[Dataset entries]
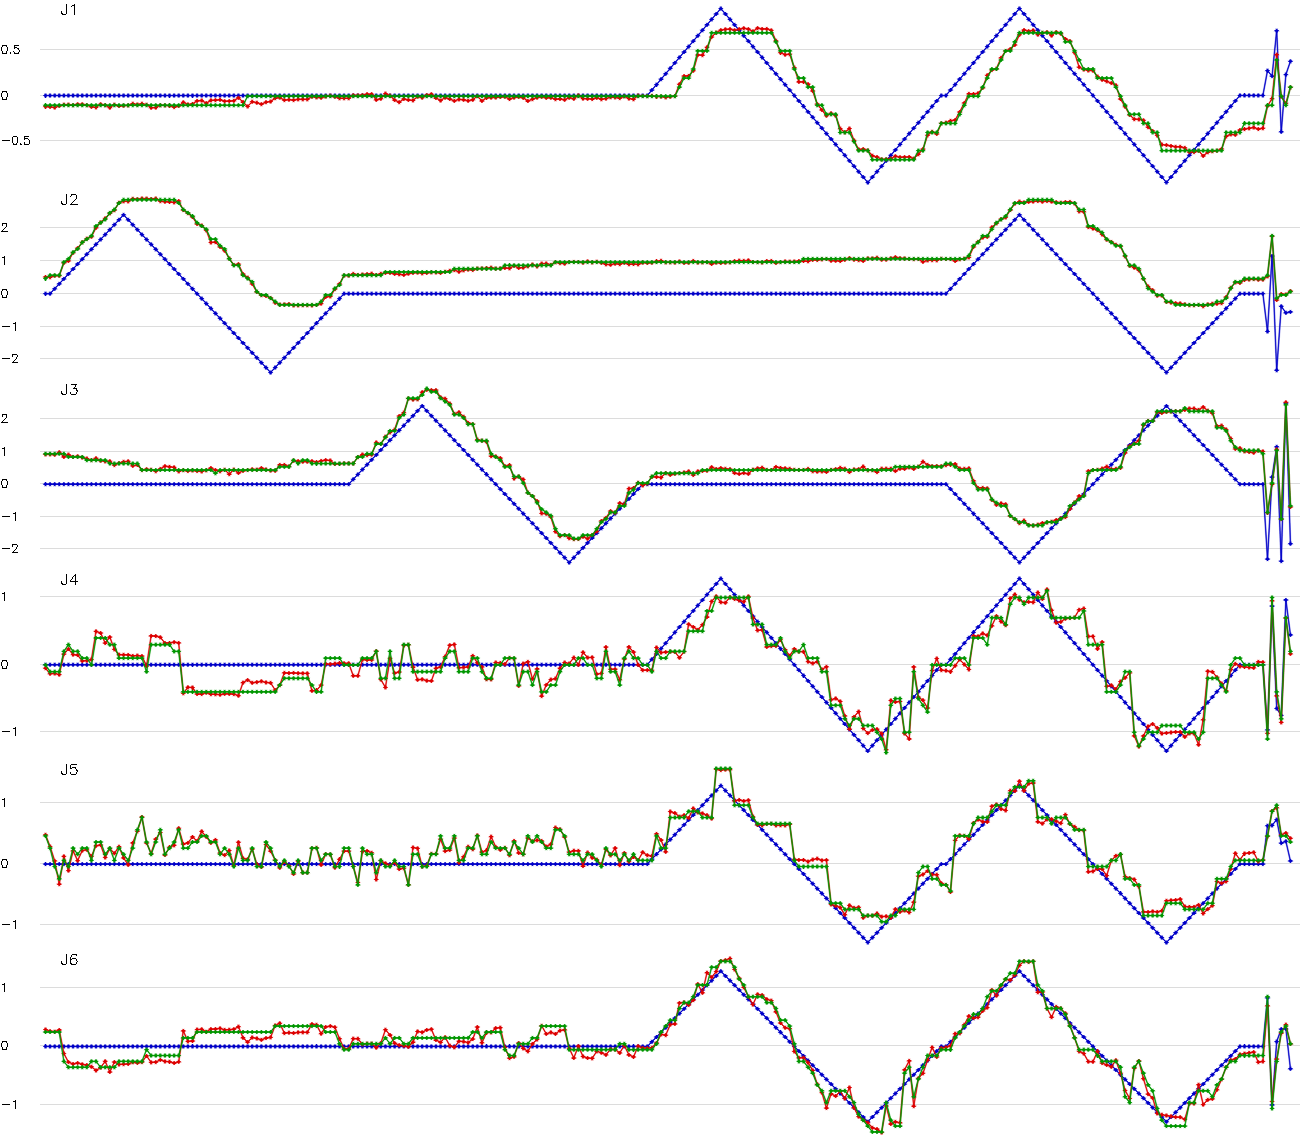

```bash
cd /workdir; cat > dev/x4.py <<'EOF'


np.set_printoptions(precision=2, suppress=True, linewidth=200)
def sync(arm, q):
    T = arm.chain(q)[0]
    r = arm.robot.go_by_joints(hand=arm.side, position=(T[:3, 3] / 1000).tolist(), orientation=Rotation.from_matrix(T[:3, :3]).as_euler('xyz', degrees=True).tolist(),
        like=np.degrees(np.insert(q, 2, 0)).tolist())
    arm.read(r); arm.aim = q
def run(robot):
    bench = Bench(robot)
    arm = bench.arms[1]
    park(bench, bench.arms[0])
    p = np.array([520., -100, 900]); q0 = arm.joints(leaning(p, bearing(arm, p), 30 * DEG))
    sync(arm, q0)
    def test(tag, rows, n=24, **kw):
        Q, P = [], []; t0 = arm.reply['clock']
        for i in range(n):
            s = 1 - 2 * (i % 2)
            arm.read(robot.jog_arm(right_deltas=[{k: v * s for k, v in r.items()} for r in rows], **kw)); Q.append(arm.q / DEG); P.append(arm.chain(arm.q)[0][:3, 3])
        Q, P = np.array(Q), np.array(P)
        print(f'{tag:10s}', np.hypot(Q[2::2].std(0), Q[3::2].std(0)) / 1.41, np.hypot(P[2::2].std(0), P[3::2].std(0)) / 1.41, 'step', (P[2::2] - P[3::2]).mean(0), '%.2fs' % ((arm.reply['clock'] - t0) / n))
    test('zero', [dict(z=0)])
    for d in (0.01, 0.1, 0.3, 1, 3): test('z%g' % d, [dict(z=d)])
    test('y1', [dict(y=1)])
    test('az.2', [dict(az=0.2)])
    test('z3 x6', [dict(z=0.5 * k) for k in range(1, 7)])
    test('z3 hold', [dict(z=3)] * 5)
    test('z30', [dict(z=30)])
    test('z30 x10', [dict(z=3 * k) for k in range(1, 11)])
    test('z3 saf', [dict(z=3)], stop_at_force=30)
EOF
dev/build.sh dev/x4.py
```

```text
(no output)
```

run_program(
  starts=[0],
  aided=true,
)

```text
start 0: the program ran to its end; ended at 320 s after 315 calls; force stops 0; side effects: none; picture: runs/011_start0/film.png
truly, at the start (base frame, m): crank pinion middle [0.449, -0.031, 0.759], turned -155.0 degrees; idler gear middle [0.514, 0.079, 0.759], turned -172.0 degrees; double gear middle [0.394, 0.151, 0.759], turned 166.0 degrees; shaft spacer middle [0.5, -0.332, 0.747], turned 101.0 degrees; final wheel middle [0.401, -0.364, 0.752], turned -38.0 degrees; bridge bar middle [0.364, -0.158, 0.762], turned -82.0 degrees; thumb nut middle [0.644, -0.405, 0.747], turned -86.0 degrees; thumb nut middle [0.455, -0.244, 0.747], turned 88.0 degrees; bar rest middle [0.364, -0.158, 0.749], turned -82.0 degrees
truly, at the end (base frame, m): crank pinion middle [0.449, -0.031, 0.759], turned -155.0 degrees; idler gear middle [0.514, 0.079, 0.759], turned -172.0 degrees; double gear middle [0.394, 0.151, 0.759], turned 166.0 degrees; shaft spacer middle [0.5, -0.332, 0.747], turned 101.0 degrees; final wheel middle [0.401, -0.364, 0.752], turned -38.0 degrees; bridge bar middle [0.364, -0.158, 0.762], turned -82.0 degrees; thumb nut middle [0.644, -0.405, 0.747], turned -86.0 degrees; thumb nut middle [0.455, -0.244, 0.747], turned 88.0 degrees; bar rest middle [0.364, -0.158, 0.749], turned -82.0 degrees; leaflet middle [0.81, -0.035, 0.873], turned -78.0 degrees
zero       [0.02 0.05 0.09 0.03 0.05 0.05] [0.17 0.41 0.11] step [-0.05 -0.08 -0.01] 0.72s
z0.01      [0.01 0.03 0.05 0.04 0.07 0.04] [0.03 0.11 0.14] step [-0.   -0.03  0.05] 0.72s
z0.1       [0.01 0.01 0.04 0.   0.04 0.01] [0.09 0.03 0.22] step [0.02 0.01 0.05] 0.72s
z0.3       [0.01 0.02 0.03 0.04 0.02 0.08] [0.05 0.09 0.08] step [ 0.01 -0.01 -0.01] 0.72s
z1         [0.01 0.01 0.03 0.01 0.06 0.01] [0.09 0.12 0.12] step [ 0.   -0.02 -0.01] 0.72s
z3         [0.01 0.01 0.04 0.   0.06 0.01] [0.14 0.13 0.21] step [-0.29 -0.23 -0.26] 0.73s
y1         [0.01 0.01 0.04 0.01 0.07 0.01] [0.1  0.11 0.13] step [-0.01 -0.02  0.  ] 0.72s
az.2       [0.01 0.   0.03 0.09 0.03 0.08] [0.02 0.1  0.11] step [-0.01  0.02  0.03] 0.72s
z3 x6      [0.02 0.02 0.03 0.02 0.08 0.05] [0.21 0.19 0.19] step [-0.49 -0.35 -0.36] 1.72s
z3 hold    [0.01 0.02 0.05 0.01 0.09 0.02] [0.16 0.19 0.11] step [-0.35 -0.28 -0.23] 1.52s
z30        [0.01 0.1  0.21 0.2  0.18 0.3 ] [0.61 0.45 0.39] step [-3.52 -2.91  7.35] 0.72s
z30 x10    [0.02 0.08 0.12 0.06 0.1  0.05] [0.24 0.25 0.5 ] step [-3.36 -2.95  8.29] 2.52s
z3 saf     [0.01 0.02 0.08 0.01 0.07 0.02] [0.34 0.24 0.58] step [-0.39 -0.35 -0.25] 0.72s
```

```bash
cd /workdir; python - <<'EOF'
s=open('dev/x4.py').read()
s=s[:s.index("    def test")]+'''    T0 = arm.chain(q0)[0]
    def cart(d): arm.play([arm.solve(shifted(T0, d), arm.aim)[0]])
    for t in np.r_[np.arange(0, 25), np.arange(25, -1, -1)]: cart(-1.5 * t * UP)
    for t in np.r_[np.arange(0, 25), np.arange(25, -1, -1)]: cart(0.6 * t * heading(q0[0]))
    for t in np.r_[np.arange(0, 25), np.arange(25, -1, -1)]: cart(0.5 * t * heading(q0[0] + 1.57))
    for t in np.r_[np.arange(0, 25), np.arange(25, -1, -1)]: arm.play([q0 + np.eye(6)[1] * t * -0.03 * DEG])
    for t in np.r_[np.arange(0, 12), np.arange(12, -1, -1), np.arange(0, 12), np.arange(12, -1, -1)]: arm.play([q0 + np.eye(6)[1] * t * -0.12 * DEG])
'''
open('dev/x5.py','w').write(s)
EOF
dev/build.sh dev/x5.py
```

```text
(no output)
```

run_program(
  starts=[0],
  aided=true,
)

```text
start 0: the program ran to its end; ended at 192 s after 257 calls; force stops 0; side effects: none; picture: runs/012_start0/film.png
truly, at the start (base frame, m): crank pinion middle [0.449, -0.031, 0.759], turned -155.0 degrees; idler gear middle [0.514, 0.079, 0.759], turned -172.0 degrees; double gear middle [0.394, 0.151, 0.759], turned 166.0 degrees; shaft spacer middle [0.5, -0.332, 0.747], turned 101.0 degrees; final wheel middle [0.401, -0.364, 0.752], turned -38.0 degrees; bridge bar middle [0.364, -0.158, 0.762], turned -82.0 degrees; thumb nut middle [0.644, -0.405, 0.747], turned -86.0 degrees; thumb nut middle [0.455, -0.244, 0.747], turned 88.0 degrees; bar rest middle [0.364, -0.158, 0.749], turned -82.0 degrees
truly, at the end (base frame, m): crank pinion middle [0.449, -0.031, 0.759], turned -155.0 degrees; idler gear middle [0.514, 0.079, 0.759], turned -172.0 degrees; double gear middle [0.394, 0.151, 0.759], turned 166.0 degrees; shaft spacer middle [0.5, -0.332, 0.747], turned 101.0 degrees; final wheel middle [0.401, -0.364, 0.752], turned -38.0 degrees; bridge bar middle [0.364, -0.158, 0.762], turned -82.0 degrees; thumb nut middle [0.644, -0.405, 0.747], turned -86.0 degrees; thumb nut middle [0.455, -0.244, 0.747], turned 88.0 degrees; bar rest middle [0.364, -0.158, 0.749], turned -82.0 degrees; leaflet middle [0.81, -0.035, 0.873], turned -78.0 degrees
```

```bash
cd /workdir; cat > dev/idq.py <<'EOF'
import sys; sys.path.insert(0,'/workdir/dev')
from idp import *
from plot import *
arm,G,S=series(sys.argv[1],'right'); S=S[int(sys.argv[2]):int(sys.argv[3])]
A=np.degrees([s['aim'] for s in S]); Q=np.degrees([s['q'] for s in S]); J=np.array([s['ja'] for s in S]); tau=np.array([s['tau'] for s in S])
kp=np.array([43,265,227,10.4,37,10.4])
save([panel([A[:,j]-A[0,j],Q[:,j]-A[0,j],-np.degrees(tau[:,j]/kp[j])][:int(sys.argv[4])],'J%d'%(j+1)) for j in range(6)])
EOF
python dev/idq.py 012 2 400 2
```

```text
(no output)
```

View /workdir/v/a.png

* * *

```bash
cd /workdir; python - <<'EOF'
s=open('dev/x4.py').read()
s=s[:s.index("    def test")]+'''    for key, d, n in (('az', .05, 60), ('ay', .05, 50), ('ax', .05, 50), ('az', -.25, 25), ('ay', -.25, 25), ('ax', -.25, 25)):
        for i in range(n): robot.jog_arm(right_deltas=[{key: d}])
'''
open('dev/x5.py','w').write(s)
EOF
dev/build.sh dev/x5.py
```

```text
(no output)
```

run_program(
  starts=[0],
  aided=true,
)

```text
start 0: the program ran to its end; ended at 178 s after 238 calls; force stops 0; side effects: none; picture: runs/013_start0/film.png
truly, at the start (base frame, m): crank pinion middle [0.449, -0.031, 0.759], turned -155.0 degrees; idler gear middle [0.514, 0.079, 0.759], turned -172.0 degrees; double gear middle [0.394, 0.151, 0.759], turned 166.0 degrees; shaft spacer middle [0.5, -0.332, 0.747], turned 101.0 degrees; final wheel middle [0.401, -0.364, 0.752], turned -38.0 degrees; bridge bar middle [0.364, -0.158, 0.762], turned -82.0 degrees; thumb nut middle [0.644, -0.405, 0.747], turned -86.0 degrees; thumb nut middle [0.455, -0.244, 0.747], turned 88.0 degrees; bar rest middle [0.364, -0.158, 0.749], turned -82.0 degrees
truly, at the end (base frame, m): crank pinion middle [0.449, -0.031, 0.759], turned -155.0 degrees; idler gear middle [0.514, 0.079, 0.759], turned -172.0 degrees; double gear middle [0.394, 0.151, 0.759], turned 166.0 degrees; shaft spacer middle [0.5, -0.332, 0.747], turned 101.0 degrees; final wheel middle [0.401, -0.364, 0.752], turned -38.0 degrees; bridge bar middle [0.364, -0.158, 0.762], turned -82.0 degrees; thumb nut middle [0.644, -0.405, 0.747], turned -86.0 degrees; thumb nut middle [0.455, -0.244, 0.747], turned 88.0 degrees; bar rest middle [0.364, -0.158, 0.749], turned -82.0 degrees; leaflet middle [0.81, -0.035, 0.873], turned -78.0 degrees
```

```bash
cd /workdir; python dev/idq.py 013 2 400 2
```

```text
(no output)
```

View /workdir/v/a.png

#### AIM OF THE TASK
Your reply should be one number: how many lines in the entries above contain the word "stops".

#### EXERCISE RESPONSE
3